Backgrounder: The U.S. Financial Squeeze on Iran

Council on Foreign Relations

Author: Lionel Beehner, Staff Writer
January 23, 2007

Introduction

Iran is beginning to feel the effects of U.S.-led financial pressure aimed at blocking foreign banks from dealing with Iranian financial institutions and companies linked to terrorism or weapons proliferation. The effort coincides with a UN Security Council resolution that imposes limited sanctions, including asset freezes against Iranian firms and travel bans against individuals connected to Tehran’s nuclear and missile program. The financial pressures have helped squeeze Iran’s economy and isolate the regime of President Mahmoud Ahmadinejad, but experts say more will be required to reverse Iran’s current course.

How has Washington targeted Iranian financial institutions?

The U.S. Treasury Department has stepped up pressure on foreign banks and companies that conduct business with Iran by warning them they could lose access to U.S. financial markets if they deal with Iranian firms tied to terrorism or the nuclear industry. U.S. Undersecretary of the Treasury Stuart Levey, on his recent tour of Europe, urged business leaders to sever their ties to Tehran. “I can assume he’s not asking them to do this out of the goodness of their heart but rather laying out penalties,” says Abbas William Samii, research analyst at the Center for Naval Analyses.

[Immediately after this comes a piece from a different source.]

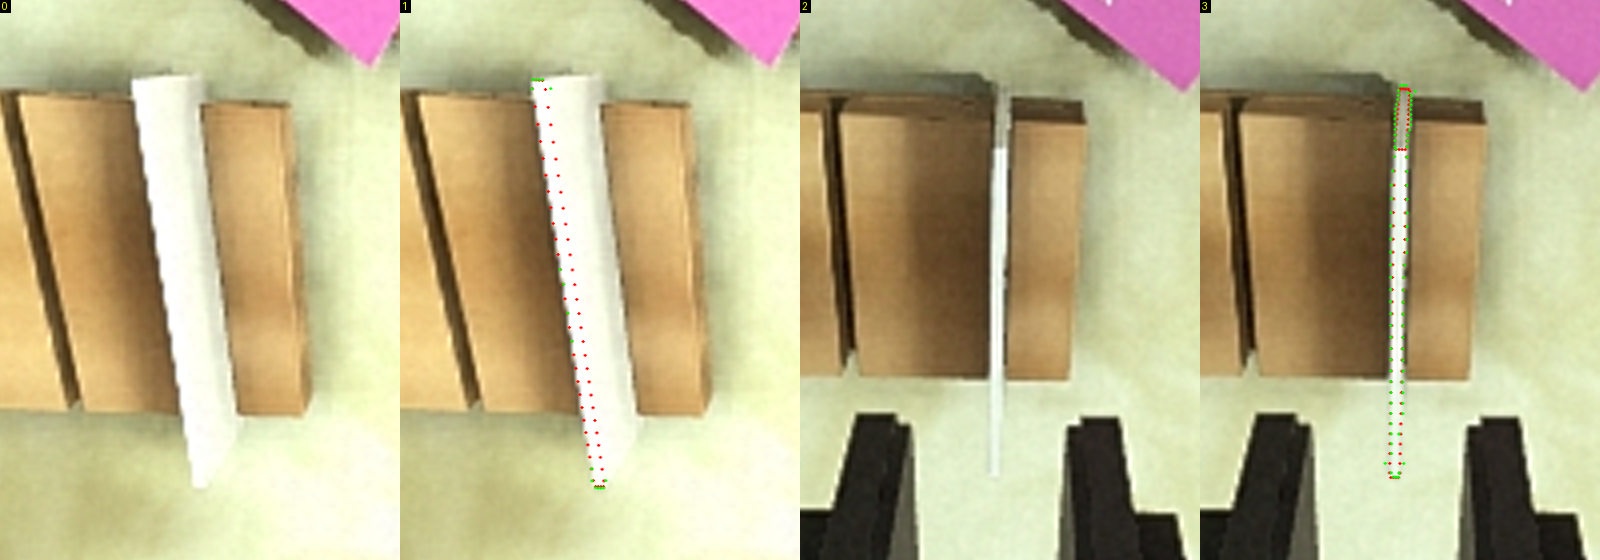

Most recently Treasury banned U.S. institutions and individuals from doing business with the state-run Bank Sepah, Iran’s fifth-largest bank, citing its alleged role in proliferating weapons of mass destruction. The bank will be prohibited from conducting transactions in U.S. dollars, the second such Iranian bank targeted in recent months (in September, Saderat was sanctioned for its alleged support of terrorism). Fearing a rebuke from Washington, several European financial institutions have severed ties with their Iranian counterparts. Others—including Germany’s second largest, Commerzbank—plan to continue business relations with Iran but will shift to euros instead.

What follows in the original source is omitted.